Political System of the Czech Republic
After World War II, the political system in Czechoslovakia was greatly affected by the introduction of a Soviet-style Communist regime, as it was in the other countries of central and eastern Europe. The system of power was distorted. In effect this imbalance meant that the three branches of power necessary for democratic development - executive, legislative and judicial - were substituted by a unified Communist power. Its power was based on the constitution and for forty years it ruled all layers of social and political life throughout the country with the help of oppressive institutions. After February 1948, the Communist Party became the only autonomous political entity. It allowed a few other parties to exist within the so-called National Front; however, these parties held no real power and were created to provide an outward image of Czechoslovakia as a democratic state.
After the revolutionary events of November 1989 which brought about the downfall of the Communist regime, the entire country faced the uneasy task of resuming its pre-Communist traditions and building a democratic political system. A wide diversity of political parties were well-established even before the break-up of Czechoslovakia on December 31, 1992. The constitution of the Czech Republic, which became valid on the day of the birth of the new state, explicitly defined civil rights, the relationship between the executive and legislative branches of power, and the independence of the judiciary.
Elected for a term of five years by a joint session of both chambers of Parliament, the President may serve a maximum of two successive terms in office. The President is the Supreme Commander of the Armed Forces. Presidential power is limited; the most important is the right to veto any bill which has already been passed by Parliament, with the exception of constitutional bills. This power is void in times of constitutional or other political crises.
The Parliament consists of two chambers - the Chamber of Deputies and the Senate. It passes all bills valid in the territory of the Czech Republic and expresses approval of important international treaties; i.e. those concerning human rights and basic liberties, political treaties, and general economic treaties. It decides the most important acts of state, such as declaring war or approving the deployment of foreign armies on Czech soil.
The Chamber of Deputies is made up of 200 deputies who are elected for a term of four years (the last elections took place in June 1998). The President can dissolve the Chamber of Deputies in cases outlined in the constitution. Political lobbies, ongoing parliamentary commissions and committees operate in the historical building which houses the chamber.
The Senate is made up of 81 senators elected for six-year terms. Every two years one-third of the Senate's seats come up for re-election. The Senate cannot be dissolved.
A resolution by a parliamentary chamber is passed by a clear majority of deputies or senators present. A constitutional bill or an international treaty must be passed by a 60% majority of the total number of deputies and senators present.
The Legislative Process
Bills are sent to the Chamber of Deputies. The right of legislative initiative is possessed by a deputy, a group of deputies, the Senate, the Cabinet or local or regional cabinet representatives.
A bill passed by the Chamber of Deputies is sent to the Senate which has the power to veto it, send it back to the Chamber of Deputies with amendments, or table the bill.
Elections to the Legislative Bodies
Elections to the Chamber of Deputies and the Senate take place by secret ballot on the basis of general, equal and direct voting.

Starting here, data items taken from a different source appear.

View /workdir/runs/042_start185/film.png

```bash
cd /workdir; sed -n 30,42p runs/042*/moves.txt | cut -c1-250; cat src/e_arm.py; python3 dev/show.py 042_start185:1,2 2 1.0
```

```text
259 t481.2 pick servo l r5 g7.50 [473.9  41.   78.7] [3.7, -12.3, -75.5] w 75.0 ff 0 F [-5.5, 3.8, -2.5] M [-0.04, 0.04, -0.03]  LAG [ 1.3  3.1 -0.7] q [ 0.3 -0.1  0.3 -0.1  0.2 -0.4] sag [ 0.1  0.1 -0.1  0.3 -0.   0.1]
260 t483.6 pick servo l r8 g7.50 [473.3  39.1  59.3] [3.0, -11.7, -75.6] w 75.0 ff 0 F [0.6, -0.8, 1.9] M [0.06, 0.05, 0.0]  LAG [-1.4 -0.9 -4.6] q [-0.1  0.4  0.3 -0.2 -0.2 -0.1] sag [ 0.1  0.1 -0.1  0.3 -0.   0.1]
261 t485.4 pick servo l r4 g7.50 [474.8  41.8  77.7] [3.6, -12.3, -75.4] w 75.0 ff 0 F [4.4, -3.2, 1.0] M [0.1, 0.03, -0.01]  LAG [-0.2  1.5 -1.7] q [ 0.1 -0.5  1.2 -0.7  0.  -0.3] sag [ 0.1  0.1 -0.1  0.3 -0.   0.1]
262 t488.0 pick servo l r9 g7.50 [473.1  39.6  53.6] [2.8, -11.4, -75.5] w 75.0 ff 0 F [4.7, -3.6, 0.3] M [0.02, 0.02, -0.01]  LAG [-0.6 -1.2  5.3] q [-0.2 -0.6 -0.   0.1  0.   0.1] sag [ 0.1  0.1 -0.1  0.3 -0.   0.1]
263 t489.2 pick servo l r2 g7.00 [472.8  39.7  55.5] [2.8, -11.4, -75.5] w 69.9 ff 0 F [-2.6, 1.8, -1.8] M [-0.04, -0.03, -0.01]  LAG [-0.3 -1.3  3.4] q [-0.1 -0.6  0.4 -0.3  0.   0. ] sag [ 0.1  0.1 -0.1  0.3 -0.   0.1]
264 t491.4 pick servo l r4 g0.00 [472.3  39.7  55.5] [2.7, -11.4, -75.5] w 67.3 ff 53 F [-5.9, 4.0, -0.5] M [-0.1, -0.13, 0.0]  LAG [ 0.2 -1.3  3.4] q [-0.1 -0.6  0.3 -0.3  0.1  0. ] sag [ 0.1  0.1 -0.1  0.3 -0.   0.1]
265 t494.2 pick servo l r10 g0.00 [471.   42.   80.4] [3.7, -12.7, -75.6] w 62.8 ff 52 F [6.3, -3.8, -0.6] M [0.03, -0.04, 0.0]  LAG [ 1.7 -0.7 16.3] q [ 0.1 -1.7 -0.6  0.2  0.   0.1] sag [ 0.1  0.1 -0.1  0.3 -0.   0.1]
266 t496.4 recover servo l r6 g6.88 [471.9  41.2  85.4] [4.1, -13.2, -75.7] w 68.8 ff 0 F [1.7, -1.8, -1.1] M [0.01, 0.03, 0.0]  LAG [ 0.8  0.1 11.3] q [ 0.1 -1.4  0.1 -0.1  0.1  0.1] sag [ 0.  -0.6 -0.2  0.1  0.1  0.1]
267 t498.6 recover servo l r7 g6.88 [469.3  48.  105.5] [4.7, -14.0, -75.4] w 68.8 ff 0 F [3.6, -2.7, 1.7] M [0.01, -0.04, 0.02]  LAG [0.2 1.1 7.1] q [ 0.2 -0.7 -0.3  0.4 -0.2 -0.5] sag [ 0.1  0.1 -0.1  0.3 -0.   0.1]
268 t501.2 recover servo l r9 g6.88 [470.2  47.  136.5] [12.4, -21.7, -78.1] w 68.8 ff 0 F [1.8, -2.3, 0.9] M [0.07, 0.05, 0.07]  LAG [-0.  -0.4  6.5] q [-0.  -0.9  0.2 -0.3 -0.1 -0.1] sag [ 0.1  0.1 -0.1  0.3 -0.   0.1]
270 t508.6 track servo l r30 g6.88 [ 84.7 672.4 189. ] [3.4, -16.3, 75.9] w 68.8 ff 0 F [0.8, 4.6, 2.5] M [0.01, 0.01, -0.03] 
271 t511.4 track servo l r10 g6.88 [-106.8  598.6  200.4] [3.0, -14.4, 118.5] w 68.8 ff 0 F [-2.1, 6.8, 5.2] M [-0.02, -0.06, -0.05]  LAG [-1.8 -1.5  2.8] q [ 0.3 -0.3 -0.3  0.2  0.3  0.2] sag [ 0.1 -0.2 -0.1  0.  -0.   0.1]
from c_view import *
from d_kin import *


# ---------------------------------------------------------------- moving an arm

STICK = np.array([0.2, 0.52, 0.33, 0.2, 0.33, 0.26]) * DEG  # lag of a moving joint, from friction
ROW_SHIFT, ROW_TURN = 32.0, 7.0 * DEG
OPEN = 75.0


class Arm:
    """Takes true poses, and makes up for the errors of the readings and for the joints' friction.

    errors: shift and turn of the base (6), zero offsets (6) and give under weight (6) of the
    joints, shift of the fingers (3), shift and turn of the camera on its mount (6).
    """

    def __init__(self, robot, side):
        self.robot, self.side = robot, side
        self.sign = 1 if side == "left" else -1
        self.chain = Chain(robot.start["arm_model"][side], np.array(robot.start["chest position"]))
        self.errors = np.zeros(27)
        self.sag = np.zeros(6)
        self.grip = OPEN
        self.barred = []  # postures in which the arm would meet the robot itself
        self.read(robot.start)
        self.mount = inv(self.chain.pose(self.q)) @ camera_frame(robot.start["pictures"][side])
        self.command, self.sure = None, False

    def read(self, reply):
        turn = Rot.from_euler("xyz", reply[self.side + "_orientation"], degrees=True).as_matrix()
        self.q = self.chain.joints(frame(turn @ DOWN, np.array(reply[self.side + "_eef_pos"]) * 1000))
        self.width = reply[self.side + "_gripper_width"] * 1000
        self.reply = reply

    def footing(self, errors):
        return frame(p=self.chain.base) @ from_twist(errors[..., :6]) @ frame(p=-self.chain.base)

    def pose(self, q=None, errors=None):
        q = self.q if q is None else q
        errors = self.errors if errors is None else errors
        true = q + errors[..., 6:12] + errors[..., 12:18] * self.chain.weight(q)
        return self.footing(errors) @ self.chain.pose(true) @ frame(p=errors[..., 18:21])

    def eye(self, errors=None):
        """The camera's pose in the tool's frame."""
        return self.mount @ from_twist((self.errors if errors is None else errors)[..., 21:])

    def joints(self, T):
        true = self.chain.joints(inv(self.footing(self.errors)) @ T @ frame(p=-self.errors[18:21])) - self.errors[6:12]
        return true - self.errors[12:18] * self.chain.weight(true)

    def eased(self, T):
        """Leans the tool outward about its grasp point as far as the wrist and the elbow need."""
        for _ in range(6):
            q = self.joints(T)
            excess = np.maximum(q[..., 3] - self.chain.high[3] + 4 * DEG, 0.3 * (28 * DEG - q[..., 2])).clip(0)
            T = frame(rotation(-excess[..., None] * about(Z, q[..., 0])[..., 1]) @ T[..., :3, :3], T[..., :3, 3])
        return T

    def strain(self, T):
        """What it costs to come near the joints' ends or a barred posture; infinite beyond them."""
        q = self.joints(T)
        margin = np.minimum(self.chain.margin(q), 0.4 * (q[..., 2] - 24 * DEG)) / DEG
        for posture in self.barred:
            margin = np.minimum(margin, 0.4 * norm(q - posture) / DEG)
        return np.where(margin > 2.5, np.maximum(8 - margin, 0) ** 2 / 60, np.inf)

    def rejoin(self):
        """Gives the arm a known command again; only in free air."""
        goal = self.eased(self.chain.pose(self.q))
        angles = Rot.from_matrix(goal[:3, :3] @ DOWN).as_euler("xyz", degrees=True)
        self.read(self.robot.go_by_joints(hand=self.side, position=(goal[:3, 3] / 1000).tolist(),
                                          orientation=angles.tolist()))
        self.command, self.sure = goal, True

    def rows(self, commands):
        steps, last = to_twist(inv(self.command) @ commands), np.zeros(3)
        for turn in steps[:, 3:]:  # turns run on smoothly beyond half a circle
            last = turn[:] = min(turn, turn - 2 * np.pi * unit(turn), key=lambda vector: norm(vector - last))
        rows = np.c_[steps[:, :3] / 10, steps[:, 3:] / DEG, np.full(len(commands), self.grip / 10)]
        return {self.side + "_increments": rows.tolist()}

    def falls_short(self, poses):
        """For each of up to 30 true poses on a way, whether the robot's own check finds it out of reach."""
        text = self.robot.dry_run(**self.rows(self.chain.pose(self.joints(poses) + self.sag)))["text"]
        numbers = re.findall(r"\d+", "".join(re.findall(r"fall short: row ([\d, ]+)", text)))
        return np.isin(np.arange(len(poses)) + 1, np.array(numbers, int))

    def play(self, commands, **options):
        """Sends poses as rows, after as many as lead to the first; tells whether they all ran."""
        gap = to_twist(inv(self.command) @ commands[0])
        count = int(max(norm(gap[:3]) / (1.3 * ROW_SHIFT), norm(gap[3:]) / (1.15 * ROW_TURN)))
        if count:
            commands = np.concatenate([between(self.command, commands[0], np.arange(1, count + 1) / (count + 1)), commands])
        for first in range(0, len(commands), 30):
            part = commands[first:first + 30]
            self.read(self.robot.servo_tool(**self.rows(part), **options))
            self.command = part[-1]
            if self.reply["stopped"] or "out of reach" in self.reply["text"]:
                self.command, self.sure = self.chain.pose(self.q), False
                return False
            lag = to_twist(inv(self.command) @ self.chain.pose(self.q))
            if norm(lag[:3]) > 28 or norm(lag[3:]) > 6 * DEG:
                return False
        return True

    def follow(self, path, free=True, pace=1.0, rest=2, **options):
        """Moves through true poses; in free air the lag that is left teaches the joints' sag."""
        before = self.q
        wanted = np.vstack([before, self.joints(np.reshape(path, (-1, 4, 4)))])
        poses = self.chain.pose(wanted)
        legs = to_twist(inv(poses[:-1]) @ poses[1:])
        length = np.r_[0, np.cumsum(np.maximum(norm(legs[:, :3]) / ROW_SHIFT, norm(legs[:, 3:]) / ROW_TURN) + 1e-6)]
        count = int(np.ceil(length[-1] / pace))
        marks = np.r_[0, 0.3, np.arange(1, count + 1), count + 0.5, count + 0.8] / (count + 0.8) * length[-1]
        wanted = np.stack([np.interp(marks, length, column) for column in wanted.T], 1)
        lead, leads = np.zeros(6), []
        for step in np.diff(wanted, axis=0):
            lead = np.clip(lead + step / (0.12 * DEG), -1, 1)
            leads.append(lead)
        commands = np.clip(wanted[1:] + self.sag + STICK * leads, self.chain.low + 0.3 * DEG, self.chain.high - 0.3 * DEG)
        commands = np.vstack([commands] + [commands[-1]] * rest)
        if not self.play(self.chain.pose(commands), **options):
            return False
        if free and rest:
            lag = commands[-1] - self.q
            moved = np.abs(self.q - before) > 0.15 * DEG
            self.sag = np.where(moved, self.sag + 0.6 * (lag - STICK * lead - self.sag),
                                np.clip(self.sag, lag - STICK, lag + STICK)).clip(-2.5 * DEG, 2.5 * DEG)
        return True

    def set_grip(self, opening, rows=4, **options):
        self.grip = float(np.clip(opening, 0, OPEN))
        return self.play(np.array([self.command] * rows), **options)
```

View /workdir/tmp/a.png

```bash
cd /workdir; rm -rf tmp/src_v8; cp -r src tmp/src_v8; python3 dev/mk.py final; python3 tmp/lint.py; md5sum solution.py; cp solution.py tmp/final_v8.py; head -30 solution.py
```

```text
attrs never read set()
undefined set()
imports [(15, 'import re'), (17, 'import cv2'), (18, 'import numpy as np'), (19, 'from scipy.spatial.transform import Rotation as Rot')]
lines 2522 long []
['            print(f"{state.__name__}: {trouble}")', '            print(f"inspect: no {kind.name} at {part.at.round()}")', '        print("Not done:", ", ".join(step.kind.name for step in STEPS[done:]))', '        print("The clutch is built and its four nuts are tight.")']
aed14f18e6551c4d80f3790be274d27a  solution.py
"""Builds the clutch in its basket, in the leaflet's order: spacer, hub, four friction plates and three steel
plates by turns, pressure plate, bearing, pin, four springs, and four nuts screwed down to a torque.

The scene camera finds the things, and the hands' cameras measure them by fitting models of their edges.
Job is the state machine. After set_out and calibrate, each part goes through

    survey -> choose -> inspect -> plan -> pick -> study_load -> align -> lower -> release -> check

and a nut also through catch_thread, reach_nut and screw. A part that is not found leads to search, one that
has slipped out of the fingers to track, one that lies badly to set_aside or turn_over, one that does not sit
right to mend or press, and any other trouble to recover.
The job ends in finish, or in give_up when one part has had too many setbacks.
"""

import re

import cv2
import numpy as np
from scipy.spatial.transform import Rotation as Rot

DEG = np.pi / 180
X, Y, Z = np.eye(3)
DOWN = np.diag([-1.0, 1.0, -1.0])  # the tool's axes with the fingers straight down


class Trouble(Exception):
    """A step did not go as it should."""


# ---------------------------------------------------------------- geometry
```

The Chamber of Deputies is elected on the basis of proportional representation. Political parties must obtain five percent of the popular vote in order to gain seats in the chamber. The Senate is elected on the basis of majority vote.
All citizens of the Czech Republic over 18 years of age have the right to vote for representatives in both chambers of Parliament. Candidates for the Chamber of Deputies must be over 21 years of age, while candidates for the Senate must be over 40 years of age.
The Government is the supreme body of executive power. It Consists of the Prime Minister, Deputy Prime Minister and Ministers, and coordinates activities of the ministries and the central bodies of the state administration and manages the state administration throughout the territory of the state. The Government has exclusive legislative initiative in terms of the state budget.
The Supreme Audit Office
The Supreme Audit Office is an independent controlling agency which audits the management of state property and the implementation of the state budget. It audits the ways in which the resources of the state budget of the Czech Republic are created and used.
This is the central state bank of the Czech Republic.
Based on law, the main goal of the bank is to preserve the stability and purchasing power of the currency, and while pursuing this goal, the bank is not dependent on the cabinet of the Czech Republic. The president and executives of the bank are appointed by the Head of State.
The Constitutional Court was set up to protect constitutional rights. It consists of 15 judges who are appointed by the President - with the consent of the Senate - for a term of ten years. In their decisions judges are bound only by constitutional laws, international treaties, and by a law designating the proceedings of the constitutional court.
The Supreme Court
The Supreme Court is the supreme judicial body in all matters within the jurisdiction of the courts, except those within the jurisdiction of the constitutional court or the supreme administrative court. The judges are bound only by law and they are in a position to decide whether other legal regulations are in accordance with the law.
THE POLITICAL SCENE
The Czech Republic is a parliamentary democracy.
In 1989, after overthrowing the one-party government, Czechoslovak citizens found new freedom - the right to freely form political parties and movements according to one's political convictions. Very soon after the fall of the totalitarian regime, a colorful variety of political parties was established and provided the foundations for a more stable political climate.